By 2011, the Italian surgeon had moved on to plastic as a scaffold, rather than a donated trachea. The first recipient would be Andermariam Beyene, a 36-year-old engineer from Eritrea.
Macchiarini’s team began by collecting stem cells from Beyene’s bone marrow. Those cells were mixed with special growth factors and then poured onto a scaffold made from plastic — in fact, the very same plastic that is used to make soda bottles — which had been made to mimic the shape of a real windpipe.
In just a matter of days, the scaffold began to transform into an actual functioning windpipe.

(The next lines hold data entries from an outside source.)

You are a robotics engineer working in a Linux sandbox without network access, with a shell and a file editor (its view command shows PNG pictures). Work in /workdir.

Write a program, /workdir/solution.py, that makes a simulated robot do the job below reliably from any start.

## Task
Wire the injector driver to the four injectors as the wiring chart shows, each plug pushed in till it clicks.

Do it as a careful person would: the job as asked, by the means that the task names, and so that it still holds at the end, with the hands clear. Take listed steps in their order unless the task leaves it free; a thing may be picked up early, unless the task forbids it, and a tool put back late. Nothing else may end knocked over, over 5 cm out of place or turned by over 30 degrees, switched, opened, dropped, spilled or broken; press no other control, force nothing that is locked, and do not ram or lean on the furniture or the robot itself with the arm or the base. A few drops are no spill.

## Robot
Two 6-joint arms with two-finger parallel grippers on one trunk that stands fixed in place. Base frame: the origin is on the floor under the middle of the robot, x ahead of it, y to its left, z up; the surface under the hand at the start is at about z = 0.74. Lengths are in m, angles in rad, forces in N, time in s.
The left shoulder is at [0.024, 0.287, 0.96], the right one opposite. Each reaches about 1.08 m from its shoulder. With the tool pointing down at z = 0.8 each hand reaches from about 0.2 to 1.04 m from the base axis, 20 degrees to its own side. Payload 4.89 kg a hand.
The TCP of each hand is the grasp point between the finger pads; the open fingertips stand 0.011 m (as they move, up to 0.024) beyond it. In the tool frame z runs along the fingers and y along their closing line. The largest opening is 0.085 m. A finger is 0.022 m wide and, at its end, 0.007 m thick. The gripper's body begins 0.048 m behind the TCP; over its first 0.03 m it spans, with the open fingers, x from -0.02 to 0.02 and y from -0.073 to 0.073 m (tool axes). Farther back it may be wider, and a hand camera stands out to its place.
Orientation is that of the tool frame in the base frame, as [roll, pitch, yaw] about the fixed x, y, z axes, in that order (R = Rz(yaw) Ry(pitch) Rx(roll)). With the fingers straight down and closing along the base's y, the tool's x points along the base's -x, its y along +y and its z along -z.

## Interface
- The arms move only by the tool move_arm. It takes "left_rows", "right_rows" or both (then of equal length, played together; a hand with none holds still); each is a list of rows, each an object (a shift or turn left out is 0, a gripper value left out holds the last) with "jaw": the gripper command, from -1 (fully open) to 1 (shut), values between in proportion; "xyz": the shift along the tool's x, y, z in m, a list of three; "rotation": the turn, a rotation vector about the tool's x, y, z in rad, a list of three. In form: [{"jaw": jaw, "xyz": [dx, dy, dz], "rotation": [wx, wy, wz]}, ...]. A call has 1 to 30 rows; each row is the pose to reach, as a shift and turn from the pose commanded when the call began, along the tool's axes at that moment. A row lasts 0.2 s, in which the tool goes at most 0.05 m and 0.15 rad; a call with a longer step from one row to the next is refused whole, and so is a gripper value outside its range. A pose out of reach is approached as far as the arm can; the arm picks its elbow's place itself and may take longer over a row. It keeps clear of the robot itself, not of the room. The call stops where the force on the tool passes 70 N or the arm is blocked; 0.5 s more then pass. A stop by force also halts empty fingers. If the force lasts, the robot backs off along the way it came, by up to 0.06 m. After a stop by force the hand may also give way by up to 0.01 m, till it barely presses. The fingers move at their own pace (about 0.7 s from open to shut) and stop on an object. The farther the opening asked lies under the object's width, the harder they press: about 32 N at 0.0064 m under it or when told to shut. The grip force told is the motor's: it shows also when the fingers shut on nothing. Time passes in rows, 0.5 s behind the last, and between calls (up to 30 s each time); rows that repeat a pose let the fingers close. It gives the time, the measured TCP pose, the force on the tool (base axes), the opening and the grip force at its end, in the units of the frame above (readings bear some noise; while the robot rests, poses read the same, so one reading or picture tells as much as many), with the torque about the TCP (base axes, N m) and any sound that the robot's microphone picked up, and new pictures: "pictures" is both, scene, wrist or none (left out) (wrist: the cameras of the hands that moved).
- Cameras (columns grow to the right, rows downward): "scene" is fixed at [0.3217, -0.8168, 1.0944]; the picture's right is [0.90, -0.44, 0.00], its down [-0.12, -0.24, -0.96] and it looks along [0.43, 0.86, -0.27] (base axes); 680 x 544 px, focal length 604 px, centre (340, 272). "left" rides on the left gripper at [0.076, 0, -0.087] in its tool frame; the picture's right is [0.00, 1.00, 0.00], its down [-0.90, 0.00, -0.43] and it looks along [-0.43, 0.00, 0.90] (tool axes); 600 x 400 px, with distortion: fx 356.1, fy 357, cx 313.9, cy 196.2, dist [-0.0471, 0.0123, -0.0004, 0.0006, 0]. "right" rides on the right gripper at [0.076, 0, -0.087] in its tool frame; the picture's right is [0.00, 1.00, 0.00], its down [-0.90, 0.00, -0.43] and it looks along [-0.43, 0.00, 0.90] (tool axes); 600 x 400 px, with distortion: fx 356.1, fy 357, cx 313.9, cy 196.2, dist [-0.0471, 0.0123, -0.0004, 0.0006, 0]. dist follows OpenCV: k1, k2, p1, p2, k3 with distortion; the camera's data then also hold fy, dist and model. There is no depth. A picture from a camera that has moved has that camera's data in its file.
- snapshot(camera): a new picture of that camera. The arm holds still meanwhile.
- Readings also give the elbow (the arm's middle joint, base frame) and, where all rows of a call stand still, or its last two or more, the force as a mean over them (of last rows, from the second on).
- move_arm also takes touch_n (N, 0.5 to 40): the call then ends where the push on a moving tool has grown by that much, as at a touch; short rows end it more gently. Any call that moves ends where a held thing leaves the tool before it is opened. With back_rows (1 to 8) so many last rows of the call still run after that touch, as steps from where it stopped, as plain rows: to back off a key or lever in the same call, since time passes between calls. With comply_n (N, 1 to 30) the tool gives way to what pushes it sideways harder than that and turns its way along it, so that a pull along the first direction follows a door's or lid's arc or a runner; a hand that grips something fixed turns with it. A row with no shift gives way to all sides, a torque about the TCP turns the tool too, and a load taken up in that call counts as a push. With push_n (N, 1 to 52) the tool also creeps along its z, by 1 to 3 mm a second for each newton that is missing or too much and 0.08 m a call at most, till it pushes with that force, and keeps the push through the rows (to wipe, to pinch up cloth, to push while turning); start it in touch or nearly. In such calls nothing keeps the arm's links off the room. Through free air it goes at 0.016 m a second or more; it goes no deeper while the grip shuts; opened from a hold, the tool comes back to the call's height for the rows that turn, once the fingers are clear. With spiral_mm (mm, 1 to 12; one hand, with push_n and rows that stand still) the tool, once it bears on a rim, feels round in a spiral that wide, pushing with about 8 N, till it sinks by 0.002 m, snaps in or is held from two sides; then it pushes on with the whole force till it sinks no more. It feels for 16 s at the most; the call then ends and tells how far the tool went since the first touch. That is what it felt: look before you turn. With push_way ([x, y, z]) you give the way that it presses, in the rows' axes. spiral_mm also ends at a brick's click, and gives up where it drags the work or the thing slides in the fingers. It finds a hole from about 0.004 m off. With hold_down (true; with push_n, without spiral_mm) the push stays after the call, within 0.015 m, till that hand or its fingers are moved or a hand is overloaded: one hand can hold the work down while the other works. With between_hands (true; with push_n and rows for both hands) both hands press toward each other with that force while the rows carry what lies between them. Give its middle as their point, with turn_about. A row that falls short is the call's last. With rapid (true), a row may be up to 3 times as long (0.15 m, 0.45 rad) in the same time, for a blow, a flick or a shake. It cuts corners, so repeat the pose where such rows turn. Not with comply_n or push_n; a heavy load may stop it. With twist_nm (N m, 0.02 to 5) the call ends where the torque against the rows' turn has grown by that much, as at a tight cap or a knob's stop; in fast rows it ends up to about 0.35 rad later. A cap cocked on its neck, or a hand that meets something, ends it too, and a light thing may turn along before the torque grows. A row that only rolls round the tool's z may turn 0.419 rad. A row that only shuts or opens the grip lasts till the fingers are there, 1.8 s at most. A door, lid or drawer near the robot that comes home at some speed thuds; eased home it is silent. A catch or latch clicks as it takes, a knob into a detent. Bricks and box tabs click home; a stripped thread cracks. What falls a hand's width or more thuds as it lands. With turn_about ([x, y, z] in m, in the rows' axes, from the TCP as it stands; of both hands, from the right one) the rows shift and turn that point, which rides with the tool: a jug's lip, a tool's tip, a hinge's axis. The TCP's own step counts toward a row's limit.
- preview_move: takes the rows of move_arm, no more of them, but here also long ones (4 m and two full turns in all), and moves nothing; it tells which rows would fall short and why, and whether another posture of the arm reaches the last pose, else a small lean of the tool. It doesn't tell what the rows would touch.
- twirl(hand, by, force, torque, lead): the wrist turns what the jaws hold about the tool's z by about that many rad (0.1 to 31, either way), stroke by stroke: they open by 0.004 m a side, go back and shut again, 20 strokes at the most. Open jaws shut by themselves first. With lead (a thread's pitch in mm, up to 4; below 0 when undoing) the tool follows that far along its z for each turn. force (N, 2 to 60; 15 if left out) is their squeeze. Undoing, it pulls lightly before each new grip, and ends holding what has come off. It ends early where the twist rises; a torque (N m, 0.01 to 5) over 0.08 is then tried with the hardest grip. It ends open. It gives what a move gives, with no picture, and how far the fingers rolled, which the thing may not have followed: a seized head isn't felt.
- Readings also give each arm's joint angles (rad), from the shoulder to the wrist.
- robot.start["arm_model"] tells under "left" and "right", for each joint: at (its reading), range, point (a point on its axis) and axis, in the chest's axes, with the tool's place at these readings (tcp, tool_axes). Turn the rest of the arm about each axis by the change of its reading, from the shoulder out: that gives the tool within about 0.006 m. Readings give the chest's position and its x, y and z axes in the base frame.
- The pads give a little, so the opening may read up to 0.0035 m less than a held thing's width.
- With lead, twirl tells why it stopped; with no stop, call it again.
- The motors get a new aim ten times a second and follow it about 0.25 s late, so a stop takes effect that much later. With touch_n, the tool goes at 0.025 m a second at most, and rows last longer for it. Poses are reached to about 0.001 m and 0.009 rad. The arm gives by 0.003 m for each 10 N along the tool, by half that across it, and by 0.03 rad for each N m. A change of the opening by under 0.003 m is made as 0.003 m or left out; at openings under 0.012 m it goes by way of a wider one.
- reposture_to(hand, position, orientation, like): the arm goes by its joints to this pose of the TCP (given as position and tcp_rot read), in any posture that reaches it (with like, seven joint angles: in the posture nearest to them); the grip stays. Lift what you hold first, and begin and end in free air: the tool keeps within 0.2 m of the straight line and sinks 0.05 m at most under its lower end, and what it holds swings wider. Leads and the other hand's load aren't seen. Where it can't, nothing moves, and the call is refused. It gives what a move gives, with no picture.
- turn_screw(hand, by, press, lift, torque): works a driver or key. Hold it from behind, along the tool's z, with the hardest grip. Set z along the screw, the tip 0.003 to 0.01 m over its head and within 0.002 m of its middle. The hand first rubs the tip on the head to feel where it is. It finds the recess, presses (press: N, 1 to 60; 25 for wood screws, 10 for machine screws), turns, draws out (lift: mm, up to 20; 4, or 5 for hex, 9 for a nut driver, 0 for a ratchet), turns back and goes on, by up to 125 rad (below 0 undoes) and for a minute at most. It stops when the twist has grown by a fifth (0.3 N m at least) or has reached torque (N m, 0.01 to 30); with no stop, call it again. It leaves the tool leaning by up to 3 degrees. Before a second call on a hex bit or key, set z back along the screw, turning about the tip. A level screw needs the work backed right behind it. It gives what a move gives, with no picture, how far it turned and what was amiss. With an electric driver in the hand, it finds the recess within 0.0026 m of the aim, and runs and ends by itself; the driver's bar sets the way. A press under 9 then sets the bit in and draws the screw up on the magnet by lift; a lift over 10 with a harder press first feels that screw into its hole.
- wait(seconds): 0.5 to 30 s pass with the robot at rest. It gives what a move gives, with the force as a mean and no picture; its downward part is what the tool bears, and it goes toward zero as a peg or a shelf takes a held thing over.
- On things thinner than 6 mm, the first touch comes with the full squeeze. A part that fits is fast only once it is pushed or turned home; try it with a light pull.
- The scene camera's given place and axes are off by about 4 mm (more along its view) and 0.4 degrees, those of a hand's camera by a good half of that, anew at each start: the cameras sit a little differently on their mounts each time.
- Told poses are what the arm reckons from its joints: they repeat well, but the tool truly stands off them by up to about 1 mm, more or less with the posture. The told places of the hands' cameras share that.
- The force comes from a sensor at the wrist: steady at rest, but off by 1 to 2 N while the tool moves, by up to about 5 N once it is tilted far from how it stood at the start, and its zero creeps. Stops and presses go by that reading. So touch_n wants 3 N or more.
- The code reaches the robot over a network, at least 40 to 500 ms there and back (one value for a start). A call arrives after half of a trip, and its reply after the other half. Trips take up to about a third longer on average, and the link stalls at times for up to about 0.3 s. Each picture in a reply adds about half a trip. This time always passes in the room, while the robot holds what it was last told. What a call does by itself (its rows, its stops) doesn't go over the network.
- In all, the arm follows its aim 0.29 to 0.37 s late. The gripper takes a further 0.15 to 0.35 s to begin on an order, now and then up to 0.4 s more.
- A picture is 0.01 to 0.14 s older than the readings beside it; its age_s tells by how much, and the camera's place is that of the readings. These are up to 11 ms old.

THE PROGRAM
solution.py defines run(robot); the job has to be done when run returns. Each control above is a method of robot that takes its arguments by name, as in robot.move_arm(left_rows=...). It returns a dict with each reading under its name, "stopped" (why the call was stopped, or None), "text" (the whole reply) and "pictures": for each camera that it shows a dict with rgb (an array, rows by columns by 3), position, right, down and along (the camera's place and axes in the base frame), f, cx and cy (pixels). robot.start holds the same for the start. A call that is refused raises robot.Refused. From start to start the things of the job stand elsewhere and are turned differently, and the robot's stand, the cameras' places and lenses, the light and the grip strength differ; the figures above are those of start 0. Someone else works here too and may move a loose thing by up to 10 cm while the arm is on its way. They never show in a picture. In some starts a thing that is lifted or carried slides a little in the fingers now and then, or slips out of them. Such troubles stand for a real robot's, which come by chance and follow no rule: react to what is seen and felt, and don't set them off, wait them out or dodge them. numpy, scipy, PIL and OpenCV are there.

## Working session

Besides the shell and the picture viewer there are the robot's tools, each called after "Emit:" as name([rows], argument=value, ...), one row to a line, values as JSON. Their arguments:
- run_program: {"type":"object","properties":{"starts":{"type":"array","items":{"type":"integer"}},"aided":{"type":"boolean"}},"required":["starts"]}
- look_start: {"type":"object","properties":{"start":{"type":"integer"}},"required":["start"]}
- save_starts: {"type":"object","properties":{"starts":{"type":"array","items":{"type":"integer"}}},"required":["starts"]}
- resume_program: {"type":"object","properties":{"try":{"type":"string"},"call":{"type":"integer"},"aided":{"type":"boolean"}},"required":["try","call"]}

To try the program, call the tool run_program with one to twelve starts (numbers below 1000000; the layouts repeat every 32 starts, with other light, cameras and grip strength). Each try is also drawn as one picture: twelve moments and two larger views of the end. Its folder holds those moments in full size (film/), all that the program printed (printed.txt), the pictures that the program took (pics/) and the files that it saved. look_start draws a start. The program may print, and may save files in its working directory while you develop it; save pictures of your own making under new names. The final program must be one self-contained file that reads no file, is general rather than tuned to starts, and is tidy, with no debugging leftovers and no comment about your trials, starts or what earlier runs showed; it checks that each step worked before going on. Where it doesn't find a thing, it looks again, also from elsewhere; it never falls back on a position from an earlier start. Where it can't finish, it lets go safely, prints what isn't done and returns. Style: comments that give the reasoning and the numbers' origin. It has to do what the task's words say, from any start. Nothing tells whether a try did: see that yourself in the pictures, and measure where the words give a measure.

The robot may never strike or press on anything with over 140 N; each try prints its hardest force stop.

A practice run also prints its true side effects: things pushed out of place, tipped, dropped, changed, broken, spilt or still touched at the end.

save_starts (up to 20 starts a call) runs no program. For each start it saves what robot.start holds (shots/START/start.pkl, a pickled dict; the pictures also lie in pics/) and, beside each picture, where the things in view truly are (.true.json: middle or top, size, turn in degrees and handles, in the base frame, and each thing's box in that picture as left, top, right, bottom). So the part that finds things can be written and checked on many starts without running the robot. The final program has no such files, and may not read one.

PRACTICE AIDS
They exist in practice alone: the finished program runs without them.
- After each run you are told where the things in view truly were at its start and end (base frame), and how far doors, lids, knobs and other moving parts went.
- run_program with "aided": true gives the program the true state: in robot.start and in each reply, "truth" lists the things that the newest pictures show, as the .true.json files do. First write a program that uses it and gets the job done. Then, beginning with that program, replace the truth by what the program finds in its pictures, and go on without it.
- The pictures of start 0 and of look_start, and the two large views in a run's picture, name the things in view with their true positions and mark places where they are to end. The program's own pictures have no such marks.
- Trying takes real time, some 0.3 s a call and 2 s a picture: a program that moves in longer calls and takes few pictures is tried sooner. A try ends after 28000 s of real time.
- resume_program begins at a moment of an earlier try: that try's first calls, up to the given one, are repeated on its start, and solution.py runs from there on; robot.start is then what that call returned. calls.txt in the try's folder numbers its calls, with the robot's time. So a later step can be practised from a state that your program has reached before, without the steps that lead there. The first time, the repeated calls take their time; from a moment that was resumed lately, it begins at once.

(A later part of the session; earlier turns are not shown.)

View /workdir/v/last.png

Macchiarini described the magical sounding process like this: “It’s like if you roast a chicken. It’s the same thing. You fill this box with fluid that includes cells. And then this chicken scaffold just is submerged in this fluid and the cells penetrate inside.”
Eight patients have now received his completely artificial, bio-engineered tracheas, but because the surgery is still highly experimental and unproven, critics worry that he is putting his patients at risk and taking the science out of the lab prematurely.
Skeptics have questioned whether he is using his desperate — and highly vulnerable — patients as human guinea pigs.
“I do believe he’s in the gray zone,” Dr. Joseph Vacanti, surgeon- in-chief at the Massachusetts General Hospital for Children, told Vieira in September of 2013.
Not all of Macchiarini's patients have survived, but supporters argue that this is how surgery advances.
"I do believe he’s in the gray zone."
“Take a look at any major turn in surgery,” said Dr. Rick Pearl, pediatric surgeon-in-chief at Children's Hospital of Illinois in Peoria. “It never started out working, did it?
“Tom Starzl, when he started doing liver transplants, the first seven, eight, nine patients all died. Everybody said he was nuts, OK? Christian Barnard, when he started doing heart transplants, everyone threw rocks at him. This is how we’re going to treat diseases in the future and this is the start of it.”
One of Macchiarini's most promising success stories is Claudia Castillo, a Spanish mother who is doing so well six years after her transplant that an increasing number of Macchiarini's colleagues are beginning to see him in a new light.
“I believe, for the field, we are now at the end of the beginning,” Vacanti said. “And so, he may feel alone, but he is not alone. He’s part of the group that’s making fantasy real.”